You have two integer arrays arr and brr, both of length n, and an integer k. Your goal is to transform arr to make it exactly equal to brr using the following operations:

Operation 1: Split and Rearrange

  • You can split arr into any number of contiguous subarrays
  • These subarrays can then be rearranged in any order
  • This operation costs exactly k (regardless of how many subarrays you create)
  • You can use this operation at most once

Operation 2: Modify Elements

  • You can choose any element in arr and add or subtract a positive integer x to it
  • The cost of this operation is x
  • You can perform this operation any number of times on any elements

The problem asks you to find the minimum total cost to make arr identical to brr.

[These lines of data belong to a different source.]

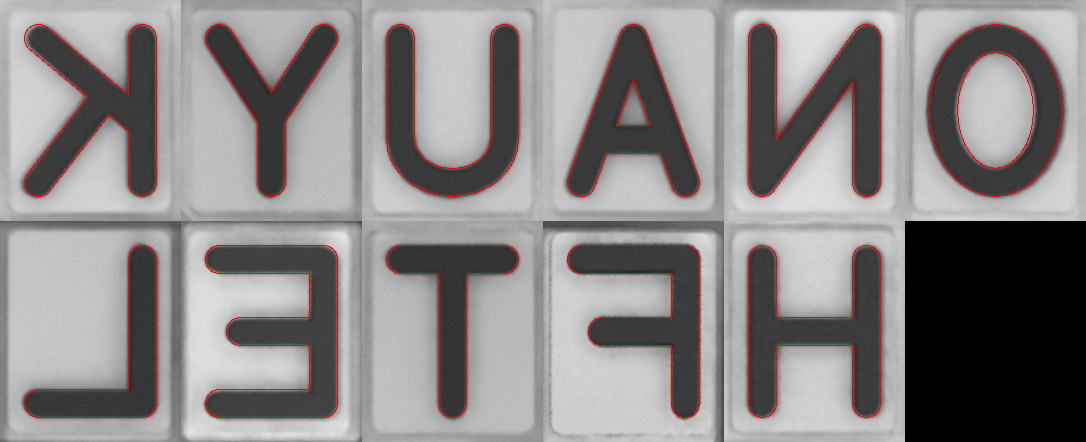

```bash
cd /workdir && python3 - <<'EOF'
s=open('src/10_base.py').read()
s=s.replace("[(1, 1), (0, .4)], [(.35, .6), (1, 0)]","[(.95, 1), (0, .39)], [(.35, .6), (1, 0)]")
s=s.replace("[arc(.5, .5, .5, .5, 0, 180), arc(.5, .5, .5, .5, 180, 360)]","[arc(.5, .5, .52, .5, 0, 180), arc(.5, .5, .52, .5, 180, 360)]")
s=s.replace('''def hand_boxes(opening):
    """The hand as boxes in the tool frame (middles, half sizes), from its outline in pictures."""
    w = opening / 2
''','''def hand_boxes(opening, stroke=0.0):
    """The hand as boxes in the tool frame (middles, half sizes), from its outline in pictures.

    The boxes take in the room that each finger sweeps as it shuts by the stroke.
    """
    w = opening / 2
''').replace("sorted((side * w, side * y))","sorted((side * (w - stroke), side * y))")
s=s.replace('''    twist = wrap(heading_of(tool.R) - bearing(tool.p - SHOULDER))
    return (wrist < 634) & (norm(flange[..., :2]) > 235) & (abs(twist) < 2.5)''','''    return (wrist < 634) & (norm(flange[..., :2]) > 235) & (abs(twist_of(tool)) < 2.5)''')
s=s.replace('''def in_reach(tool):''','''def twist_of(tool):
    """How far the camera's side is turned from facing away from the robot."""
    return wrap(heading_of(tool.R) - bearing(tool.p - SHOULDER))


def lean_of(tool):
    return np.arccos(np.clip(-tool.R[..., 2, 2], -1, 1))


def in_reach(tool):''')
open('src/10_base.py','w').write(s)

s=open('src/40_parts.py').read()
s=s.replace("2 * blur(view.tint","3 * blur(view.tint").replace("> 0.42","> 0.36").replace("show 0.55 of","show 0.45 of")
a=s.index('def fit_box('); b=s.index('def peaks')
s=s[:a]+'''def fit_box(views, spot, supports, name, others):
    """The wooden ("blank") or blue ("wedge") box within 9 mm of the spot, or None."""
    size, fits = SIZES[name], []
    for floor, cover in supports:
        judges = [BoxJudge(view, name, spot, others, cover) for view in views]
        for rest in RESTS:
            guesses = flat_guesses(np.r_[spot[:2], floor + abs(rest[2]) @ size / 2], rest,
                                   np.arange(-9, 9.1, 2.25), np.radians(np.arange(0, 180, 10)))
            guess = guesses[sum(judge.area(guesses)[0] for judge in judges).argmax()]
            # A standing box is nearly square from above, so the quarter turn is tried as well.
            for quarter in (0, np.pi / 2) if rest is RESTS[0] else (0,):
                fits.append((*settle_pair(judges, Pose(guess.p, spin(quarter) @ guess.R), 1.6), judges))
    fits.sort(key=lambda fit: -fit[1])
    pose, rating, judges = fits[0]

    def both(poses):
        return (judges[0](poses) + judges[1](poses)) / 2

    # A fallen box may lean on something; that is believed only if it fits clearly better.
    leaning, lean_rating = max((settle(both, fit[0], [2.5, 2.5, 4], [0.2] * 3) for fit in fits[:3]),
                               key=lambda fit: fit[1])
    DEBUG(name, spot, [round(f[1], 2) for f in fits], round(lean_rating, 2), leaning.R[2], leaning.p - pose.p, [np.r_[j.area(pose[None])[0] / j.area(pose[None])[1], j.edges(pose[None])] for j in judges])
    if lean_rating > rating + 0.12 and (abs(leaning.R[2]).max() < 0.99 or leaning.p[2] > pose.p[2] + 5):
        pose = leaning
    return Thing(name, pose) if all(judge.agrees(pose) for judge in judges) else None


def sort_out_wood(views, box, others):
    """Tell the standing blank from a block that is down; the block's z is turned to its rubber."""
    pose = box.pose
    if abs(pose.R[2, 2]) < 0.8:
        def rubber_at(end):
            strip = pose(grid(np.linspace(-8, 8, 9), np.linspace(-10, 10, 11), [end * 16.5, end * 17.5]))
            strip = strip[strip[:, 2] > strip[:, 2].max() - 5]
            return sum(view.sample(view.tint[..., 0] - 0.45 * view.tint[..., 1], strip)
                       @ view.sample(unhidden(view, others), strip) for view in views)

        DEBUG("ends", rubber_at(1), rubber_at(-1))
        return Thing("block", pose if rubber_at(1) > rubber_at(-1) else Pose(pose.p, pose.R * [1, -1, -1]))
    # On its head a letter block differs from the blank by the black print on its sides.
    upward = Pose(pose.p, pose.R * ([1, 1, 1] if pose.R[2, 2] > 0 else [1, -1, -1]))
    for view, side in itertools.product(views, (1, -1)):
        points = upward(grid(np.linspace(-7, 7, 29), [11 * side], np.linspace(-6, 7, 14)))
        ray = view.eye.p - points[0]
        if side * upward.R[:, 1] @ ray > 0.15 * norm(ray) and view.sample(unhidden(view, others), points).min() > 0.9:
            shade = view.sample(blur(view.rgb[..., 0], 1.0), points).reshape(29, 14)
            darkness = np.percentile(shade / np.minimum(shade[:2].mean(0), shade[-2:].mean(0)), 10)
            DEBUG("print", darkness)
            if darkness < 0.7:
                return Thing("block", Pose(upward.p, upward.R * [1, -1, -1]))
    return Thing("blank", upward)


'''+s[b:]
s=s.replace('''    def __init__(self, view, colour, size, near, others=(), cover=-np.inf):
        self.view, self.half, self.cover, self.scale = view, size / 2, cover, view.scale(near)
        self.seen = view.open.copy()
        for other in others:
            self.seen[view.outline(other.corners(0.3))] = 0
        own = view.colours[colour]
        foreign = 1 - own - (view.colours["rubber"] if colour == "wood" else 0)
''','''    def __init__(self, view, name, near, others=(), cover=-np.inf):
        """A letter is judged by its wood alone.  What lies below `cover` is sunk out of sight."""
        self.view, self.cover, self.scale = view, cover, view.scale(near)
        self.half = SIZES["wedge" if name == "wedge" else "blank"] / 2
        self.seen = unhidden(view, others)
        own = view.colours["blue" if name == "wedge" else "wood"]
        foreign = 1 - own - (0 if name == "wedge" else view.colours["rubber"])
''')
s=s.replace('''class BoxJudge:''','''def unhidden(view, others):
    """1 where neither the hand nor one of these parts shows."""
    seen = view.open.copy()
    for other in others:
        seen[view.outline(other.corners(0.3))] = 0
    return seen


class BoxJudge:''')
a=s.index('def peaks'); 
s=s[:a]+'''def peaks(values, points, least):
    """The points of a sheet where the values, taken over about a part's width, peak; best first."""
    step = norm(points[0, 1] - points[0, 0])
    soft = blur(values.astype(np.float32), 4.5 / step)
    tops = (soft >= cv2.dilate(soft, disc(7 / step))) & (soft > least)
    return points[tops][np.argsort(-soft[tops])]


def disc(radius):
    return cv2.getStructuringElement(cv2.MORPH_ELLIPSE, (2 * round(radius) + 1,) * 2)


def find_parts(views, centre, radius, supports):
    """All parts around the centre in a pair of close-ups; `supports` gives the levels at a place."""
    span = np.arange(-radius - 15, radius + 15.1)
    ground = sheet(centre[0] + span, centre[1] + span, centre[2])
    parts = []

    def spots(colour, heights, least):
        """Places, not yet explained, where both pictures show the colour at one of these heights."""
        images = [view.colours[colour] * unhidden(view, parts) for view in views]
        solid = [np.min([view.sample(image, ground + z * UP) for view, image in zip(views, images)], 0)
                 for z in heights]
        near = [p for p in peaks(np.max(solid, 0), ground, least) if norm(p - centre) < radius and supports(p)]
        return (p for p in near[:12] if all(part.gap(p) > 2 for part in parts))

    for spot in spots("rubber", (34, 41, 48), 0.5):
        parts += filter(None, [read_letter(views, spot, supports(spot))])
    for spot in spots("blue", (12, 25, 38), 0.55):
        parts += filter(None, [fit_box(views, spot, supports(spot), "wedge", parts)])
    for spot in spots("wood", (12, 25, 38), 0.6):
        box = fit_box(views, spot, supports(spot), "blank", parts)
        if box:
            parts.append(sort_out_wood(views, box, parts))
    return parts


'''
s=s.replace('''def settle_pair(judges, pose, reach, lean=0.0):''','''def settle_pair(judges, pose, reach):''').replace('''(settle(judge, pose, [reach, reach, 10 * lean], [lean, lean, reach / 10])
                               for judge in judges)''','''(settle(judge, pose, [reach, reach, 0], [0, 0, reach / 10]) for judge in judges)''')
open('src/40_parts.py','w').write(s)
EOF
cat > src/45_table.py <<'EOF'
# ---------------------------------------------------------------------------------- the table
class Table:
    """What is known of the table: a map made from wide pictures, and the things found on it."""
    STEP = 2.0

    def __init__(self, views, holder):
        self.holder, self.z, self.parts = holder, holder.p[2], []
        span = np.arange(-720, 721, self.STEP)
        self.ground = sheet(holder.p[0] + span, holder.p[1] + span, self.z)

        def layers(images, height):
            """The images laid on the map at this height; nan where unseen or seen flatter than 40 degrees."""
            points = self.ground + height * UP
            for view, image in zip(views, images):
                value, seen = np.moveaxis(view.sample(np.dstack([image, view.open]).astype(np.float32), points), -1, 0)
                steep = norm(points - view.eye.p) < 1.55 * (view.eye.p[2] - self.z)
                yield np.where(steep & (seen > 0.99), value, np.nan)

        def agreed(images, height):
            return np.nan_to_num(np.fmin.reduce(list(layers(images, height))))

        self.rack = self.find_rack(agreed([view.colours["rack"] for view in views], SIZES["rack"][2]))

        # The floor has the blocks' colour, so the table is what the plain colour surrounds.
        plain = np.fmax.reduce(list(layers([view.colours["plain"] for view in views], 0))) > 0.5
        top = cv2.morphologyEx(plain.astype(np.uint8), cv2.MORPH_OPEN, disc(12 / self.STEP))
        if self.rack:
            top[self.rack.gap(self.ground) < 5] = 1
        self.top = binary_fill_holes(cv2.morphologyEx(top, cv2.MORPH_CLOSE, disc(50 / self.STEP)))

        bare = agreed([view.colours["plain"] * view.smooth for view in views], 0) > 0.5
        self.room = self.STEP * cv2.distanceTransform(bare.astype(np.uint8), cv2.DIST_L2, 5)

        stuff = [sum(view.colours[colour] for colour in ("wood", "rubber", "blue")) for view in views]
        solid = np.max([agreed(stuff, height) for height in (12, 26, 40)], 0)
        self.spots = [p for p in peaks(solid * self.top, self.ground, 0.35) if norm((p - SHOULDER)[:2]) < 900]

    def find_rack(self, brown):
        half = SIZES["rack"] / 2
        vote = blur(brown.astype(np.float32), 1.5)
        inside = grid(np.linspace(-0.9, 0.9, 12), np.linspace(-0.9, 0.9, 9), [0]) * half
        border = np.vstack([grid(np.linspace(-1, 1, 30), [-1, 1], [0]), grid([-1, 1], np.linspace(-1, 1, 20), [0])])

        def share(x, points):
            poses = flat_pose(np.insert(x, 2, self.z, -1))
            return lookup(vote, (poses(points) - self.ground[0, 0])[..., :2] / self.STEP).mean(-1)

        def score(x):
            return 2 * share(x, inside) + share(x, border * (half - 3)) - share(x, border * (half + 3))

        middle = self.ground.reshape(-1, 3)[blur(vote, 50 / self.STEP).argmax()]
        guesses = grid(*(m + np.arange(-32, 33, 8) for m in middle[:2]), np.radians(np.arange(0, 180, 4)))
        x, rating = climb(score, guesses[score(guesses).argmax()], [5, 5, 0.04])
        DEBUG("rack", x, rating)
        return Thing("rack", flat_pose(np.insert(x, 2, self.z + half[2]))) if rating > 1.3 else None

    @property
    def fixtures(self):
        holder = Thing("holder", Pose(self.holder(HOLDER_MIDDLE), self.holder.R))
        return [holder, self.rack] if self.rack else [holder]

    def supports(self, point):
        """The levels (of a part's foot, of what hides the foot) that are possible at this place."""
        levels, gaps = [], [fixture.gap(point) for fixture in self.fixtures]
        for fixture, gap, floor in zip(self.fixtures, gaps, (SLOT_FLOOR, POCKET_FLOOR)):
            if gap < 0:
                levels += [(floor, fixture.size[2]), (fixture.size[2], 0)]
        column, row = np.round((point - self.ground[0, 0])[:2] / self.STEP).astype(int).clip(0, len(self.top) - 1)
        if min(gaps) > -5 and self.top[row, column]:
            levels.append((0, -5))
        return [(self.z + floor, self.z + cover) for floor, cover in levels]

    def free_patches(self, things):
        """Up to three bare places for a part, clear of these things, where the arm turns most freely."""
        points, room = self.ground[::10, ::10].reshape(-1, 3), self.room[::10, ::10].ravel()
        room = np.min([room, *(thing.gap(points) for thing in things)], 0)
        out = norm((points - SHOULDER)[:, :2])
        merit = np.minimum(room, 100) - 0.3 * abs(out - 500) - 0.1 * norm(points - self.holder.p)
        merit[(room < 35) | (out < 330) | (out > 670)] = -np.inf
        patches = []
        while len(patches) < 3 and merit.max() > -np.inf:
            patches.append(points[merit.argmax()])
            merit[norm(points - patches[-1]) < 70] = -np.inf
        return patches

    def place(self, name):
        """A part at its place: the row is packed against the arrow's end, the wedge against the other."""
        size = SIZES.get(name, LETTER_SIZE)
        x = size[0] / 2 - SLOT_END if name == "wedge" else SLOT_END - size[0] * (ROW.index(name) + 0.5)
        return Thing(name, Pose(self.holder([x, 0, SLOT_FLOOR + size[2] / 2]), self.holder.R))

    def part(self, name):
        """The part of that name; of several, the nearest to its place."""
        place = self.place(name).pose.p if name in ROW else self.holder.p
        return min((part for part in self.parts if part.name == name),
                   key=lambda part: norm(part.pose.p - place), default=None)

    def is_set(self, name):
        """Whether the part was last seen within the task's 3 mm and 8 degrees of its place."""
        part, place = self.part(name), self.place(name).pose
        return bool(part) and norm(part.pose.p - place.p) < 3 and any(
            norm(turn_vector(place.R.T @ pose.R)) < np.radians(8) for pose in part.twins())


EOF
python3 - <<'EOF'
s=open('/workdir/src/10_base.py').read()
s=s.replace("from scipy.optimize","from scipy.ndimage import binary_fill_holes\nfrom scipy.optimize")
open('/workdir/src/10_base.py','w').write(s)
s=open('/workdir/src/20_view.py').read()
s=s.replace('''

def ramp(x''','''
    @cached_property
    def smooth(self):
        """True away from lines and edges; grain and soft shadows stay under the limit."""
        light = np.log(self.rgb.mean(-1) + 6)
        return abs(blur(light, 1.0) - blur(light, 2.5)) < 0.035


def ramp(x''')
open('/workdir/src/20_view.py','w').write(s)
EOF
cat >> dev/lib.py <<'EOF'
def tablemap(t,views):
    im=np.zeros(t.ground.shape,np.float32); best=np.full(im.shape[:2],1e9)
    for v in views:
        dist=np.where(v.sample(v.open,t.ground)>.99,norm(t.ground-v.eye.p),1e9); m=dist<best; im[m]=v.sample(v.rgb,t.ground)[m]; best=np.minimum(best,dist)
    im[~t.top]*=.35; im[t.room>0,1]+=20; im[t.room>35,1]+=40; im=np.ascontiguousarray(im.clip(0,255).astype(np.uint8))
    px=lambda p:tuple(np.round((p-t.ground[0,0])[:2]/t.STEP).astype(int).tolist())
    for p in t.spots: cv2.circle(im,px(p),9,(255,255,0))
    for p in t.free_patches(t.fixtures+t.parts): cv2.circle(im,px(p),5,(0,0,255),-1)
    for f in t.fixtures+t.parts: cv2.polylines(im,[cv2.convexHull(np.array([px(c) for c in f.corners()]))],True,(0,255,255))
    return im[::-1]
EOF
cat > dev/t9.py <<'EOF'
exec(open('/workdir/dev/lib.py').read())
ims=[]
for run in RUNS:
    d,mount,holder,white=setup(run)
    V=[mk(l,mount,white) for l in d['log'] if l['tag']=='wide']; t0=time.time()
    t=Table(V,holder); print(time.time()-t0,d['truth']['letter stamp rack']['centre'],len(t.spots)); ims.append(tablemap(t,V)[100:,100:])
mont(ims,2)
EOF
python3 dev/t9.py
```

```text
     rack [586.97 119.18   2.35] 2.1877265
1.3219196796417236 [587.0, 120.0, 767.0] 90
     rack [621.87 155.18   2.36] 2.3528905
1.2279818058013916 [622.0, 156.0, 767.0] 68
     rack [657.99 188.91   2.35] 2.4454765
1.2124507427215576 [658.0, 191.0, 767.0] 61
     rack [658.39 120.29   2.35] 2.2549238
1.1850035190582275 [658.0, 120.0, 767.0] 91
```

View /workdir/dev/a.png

For example, if arr = [1, 2, 3] and brr = [3, 2, 1], you have two main strategies:

  1. Don't split: Just modify each element directly. The cost would be |1-3| + |2-2| + |3-1| = 2 + 0 + 2 = 4
  2. Split and rearrange: Split arr into individual elements [1], [2], [3], rearrange them to [3], [2], [1], then modify. After optimal rearrangement (sorting both arrays), the cost would be k plus the sum of differences after sorting

The solution recognizes that if you choose to split, the optimal strategy is to split into individual elements (subarrays of length 1) and match them optimally with brr by sorting both arrays. This minimizes the subsequent modification costs.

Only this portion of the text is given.